What we lacked, and still lack, is the awareness that this is something we can do, or that it is something that any nation can do. There was an old BBC April fools joke mockumentary that visited the "spaghetti fields" of Italy, where noodles were harvested from pasta bushes. A huge number of British viewers fell for it. Today in America we are so alienated from the knowledge of how things are made that American viewers might fall for a similar spoof about the facemask farms of China. That is why, even with the knowledge that millions of Americans may die for lack of facemasks, that we're sitting on our hands as a nation, with no serious plans to ramp up production, and are instead waiting for our donations of masks from Alibaba founder Jack Ma.
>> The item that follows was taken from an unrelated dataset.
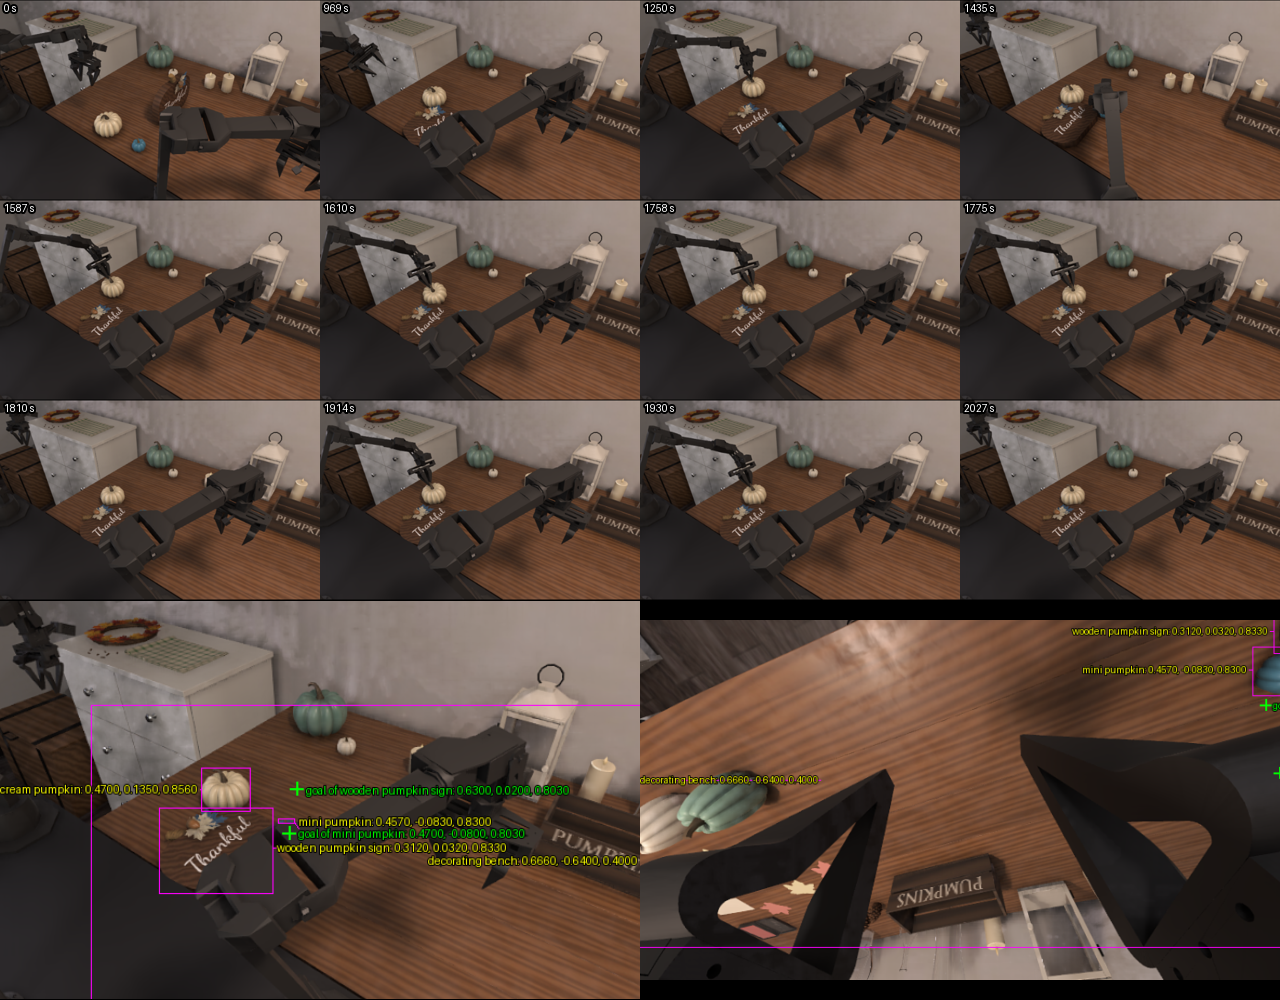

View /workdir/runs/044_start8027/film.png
Facemasks are just one thing among a whole set that nations need to confront Coronvirus. Others include test kits, and countless other types of medical supplies and equipment, from IV bags to ventilators.
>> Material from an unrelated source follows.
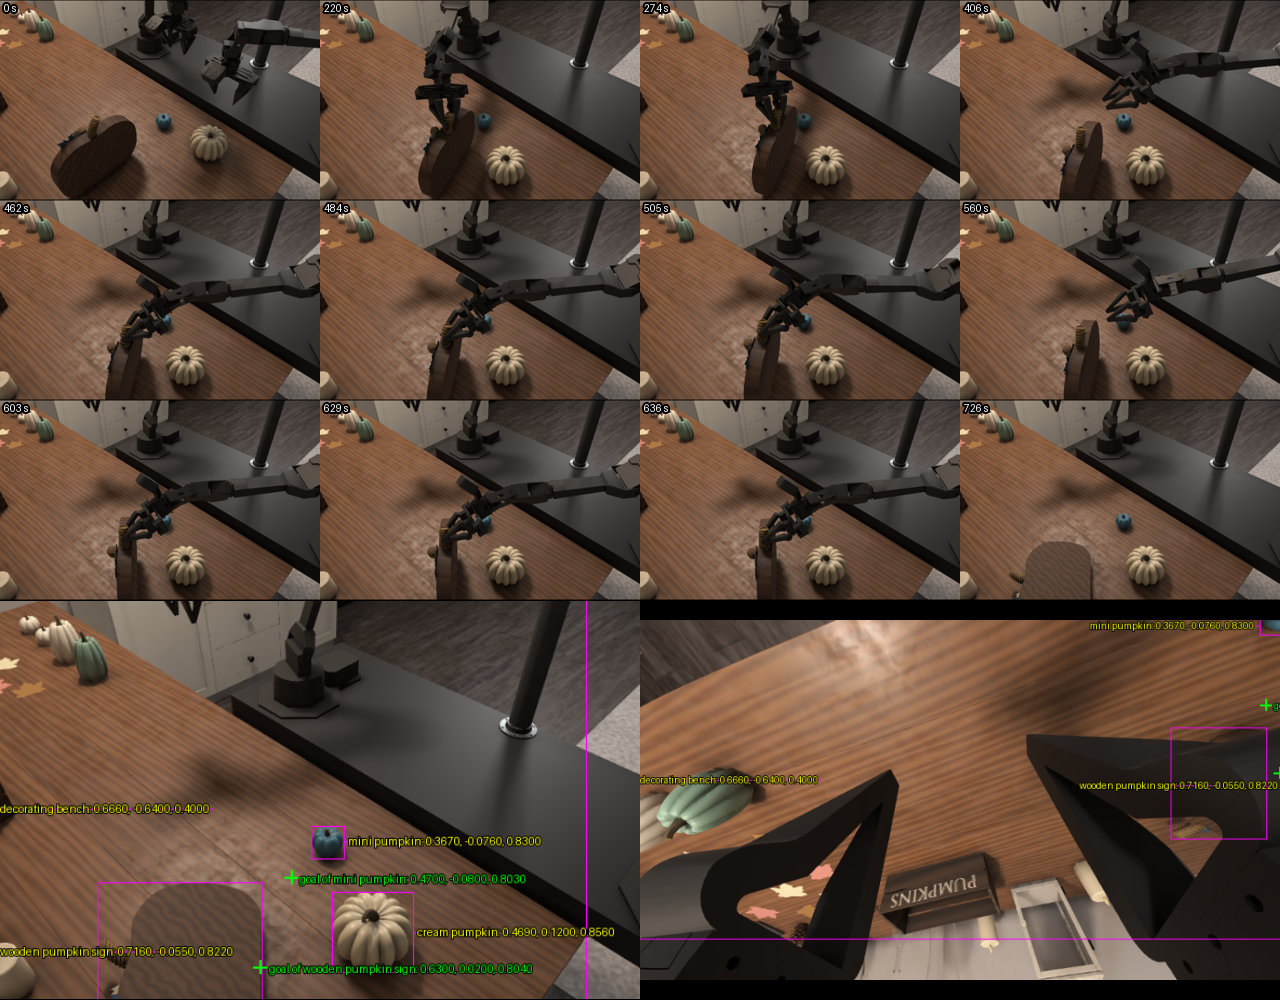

The problem isn't simply that we don't remember that we can make new things. We have an institutional fear of doing anything out of the ordinary. When some volunteers started using 3D printers to make replacement parts for ventilators, the ventilator companies threatened to sue, and the hospitals balked for fears of liability. By the end of this mess, many thousands will have died for lack of access to a ventilator, which raises a much greater risk of liability for hospitals – but no one in charge of anything in this country seem to be able to think two steps ahead.
That is just to scratch the surface of the ways that the U.S. and other nations are lacking the physical, political and mental capacity to contend with a crisis like Coronavirus. If there's any silver lining here, it is that leaders from both parties and all sectors of society are gradually stumbling toward epiphanies about all of these things. For example, right now there's a surge of references to the WWII experience, and mainstream publications such as Politico are publishing accounts by WWII economic historians. By the time we've gotten the virus under control, we will be able to use the capacities we've rediscovered to prevent future pandemics and to deal with other existential threats, such as global warming, that are unfolding more slowly but may be even more deadly if unchecked.